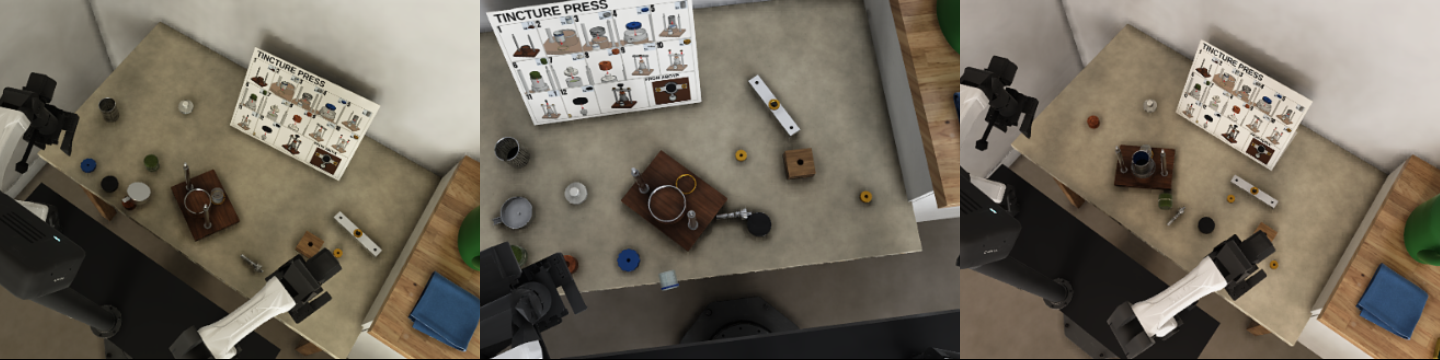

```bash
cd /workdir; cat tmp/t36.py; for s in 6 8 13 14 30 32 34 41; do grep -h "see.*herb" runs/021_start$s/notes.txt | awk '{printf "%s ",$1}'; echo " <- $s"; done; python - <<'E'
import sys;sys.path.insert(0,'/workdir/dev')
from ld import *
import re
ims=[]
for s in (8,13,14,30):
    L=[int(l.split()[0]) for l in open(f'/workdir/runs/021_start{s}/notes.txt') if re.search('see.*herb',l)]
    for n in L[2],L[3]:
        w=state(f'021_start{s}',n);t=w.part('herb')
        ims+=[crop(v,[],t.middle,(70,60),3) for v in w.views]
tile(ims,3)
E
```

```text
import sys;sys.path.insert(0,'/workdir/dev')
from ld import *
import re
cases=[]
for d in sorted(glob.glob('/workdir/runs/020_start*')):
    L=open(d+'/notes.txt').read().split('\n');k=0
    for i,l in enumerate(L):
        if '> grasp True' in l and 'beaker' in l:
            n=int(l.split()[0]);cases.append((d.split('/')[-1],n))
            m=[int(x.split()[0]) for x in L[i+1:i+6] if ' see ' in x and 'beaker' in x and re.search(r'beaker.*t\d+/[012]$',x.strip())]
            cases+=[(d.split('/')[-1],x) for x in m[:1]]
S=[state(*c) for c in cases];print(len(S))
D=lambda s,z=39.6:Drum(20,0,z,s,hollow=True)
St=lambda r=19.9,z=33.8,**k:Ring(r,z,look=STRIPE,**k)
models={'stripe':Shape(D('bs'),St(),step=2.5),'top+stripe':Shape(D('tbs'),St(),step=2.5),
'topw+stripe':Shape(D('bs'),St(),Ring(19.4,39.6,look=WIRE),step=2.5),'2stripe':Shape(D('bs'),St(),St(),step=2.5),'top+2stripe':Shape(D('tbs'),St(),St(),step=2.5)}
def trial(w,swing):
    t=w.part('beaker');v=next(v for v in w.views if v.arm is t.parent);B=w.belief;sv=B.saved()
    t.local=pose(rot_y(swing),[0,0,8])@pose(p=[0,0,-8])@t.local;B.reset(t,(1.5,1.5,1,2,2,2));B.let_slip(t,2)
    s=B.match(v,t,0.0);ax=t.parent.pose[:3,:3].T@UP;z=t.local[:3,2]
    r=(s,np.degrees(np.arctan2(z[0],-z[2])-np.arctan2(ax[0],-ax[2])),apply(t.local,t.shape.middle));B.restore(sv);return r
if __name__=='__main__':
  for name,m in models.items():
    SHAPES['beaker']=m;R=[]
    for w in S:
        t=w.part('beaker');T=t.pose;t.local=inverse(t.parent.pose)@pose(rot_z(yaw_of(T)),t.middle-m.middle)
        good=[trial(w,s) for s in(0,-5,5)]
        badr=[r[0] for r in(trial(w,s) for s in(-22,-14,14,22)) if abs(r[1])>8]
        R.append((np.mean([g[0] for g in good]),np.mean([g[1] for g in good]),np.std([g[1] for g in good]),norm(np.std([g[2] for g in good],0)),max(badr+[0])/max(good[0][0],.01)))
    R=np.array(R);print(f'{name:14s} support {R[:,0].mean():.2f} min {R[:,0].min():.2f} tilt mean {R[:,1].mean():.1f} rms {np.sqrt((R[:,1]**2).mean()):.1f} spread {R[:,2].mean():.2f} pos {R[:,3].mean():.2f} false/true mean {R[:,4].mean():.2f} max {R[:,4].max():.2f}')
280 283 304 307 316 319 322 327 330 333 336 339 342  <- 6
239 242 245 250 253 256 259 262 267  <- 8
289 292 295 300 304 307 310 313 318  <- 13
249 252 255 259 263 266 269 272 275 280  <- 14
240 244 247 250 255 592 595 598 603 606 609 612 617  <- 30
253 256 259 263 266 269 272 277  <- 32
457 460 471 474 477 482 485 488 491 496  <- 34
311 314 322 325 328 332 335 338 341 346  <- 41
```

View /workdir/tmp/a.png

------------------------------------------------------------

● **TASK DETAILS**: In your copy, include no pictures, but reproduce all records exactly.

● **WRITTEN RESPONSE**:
```bash
cd /workdir; cat tmp/t36.py; for s in 6 8 13 14 30 32 34 41; do grep -h "see.*herb" runs/021_start$s/notes.txt | awk '{printf "%s ",$1}'; echo " <- $s"; done; python - <<'E'
import sys;sys.path.insert(0,'/workdir/dev')
from ld import *
import re
ims=[]
for s in (8,13,14,30):
    L=[int(l.split()[0]) for l in open(f'/workdir/runs/021_start{s}/notes.txt') if re.search('see.*herb',l)]
    for n in L[2],L[3]:
        w=state(f'021_start{s}',n);t=w.part('herb')
        ims+=[crop(v,[],t.middle,(70,60),3) for v in w.views]
tile(ims,3)
E
```

```text
import sys;sys.path.insert(0,'/workdir/dev')
from ld import *
import re
cases=[]
for d in sorted(glob.glob('/workdir/runs/020_start*')):
    L=open(d+'/notes.txt').read().split('\n');k=0
    for i,l in enumerate(L):
        if '> grasp True' in l and 'beaker' in l:
            n=int(l.split()[0]);cases.append((d.split('/')[-1],n))
            m=[int(x.split()[0]) for x in L[i+1:i+6] if ' see ' in x and 'beaker' in x and re.search(r'beaker.*t\d+/[012]$',x.strip())]
            cases+=[(d.split('/')[-1],x) for x in m[:1]]
S=[state(*c) for c in cases];print(len(S))
D=lambda s,z=39.6:Drum(20,0,z,s,hollow=True)
St=lambda r=19.9,z=33.8,**k:Ring(r,z,look=STRIPE,**k)
models={'stripe':Shape(D('bs'),St(),step=2.5),'top+stripe':Shape(D('tbs'),St(),step=2.5),
'topw+stripe':Shape(D('bs'),St(),Ring(19.4,39.6,look=WIRE),step=2.5),'2stripe':Shape(D('bs'),St(),St(),step=2.5),'top+2stripe':Shape(D('tbs'),St(),St(),step=2.5)}
def trial(w,swing):
    t=w.part('beaker');v=next(v for v in w.views if v.arm is t.parent);B=w.belief;sv=B.saved()
    t.local=pose(rot_y(swing),[0,0,8])@pose(p=[0,0,-8])@t.local;B.reset(t,(1.5,1.5,1,2,2,2));B.let_slip(t,2)
    s=B.match(v,t,0.0);ax=t.parent.pose[:3,:3].T@UP;z=t.local[:3,2]
    r=(s,np.degrees(np.arctan2(z[0],-z[2])-np.arctan2(ax[0],-ax[2])),apply(t.local,t.shape.middle));B.restore(sv);return r
if __name__=='__main__':
  for name,m in models.items():
    SHAPES['beaker']=m;R=[]
    for w in S:
        t=w.part('beaker');T=t.pose;t.local=inverse(t.parent.pose)@pose(rot_z(yaw_of(T)),t.middle-m.middle)
        good=[trial(w,s) for s in(0,-5,5)]
        badr=[r[0] for r in(trial(w,s) for s in(-22,-14,14,22)) if abs(r[1])>8]
        R.append((np.mean([g[0] for g in good]),np.mean([g[1] for g in good]),np.std([g[1] for g in good]),norm(np.std([g[2] for g in good],0)),max(badr+[0])/max(good[0][0],.01)))
    R=np.array(R);print(f'{name:14s} support {R[:,0].mean():.2f} min {R[:,0].min():.2f} tilt mean {R[:,1].mean():.1f} rms {np.sqrt((R[:,1]**2).mean()):.1f} spread {R[:,2].mean():.2f} pos {R[:,3].mean():.2f} false/true mean {R[:,4].mean():.2f} max {R[:,4].max():.2f}')
280 283 304 307 316 319 322 327 330 333 336 339 342  <- 6
239 242 245 250 253 256 259 262 267  <- 8
289 292 295 300 304 307 310 313 318  <- 13
249 252 255 259 263 266 269 272 275 280  <- 14
240 244 247 250 255 592 595 598 603 606 609 612 617  <- 30
253 256 259 263 266 269 272 277  <- 32
457 460 471 474 477 482 485 488 491 496  <- 34
311 314 322 325 328 332 335 338 341 346  <- 41
```

View /workdir/tmp/a.png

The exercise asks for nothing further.